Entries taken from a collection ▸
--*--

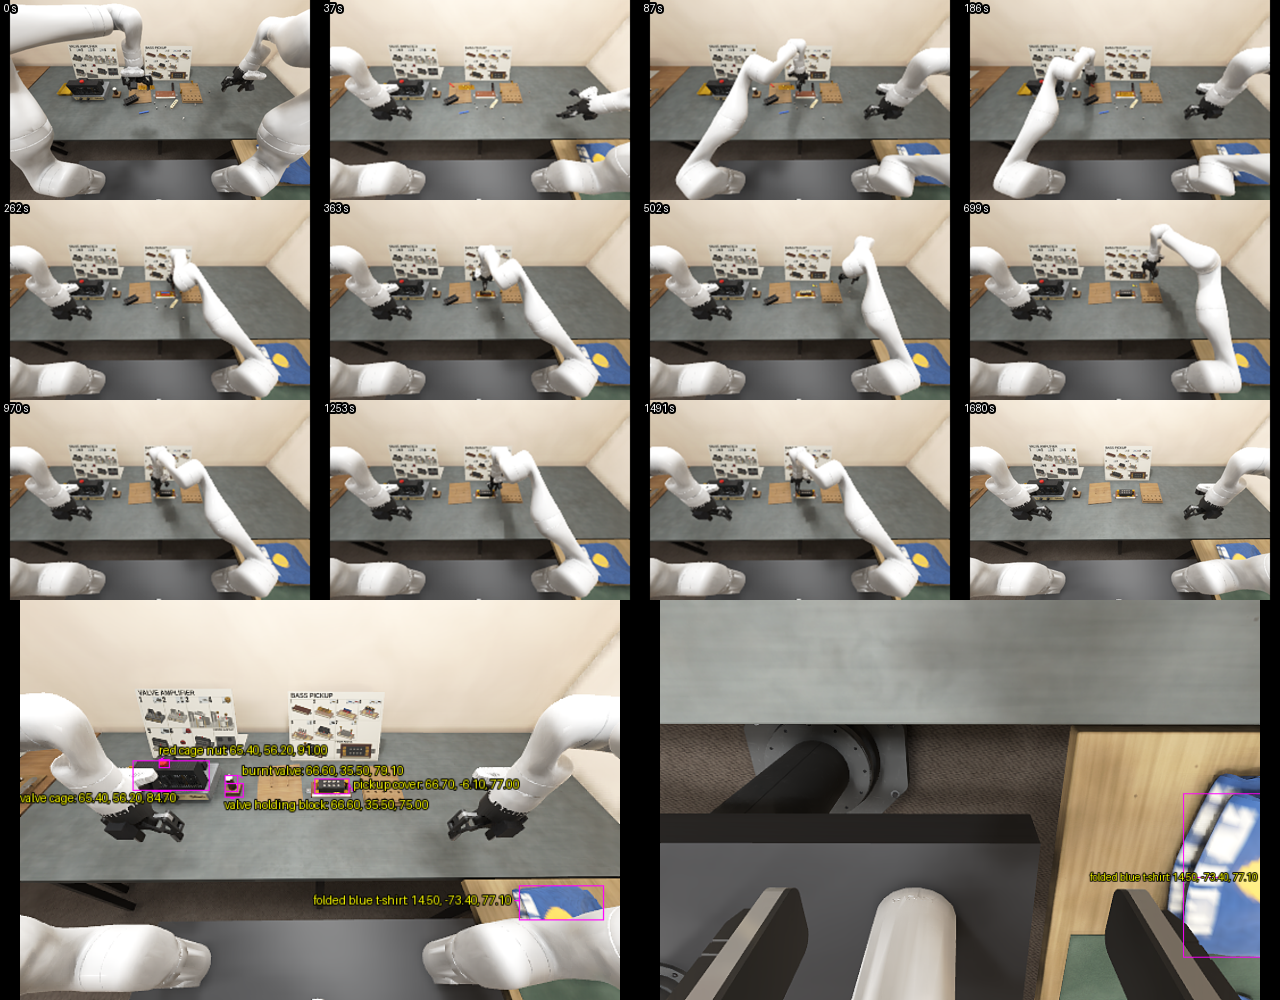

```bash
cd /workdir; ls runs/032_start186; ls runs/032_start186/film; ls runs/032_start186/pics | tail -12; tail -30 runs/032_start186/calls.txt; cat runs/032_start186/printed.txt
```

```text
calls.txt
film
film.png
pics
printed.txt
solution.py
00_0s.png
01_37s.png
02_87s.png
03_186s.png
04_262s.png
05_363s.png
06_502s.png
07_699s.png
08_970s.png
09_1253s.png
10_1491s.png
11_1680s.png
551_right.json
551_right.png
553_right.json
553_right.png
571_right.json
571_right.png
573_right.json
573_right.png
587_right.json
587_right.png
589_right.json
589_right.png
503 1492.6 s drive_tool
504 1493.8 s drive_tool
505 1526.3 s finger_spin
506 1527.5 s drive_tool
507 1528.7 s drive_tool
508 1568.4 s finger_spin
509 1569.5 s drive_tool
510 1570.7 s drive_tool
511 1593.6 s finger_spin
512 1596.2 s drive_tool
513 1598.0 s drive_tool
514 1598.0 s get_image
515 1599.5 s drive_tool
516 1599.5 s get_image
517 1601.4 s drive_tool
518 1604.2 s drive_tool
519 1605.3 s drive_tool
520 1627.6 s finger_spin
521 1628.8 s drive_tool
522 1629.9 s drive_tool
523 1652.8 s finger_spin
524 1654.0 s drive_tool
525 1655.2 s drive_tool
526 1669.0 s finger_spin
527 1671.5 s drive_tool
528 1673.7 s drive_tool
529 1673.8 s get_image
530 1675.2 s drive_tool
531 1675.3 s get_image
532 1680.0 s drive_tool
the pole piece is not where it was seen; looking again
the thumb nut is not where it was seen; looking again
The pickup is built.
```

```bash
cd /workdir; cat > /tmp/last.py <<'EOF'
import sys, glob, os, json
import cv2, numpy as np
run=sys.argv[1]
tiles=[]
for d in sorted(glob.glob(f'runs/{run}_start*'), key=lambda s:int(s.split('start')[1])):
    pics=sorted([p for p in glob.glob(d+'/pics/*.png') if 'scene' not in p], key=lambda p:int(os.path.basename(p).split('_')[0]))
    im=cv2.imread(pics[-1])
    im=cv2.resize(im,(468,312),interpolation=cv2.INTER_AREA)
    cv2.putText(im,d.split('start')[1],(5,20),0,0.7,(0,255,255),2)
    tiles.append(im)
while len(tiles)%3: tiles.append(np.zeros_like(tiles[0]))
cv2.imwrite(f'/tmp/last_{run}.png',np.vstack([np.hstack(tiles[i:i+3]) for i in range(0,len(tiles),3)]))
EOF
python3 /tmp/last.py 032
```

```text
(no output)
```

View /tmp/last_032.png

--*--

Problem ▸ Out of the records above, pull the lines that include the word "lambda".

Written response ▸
for d in sorted(glob.glob(f'runs/{run}_start*'), key=lambda s:int(s.split('start')[1])):
    pics=sorted([p for p in glob.glob(d+'/pics/*.png') if 'scene' not in p], key=lambda p:int(os.path.basename(p).split('_')[0]))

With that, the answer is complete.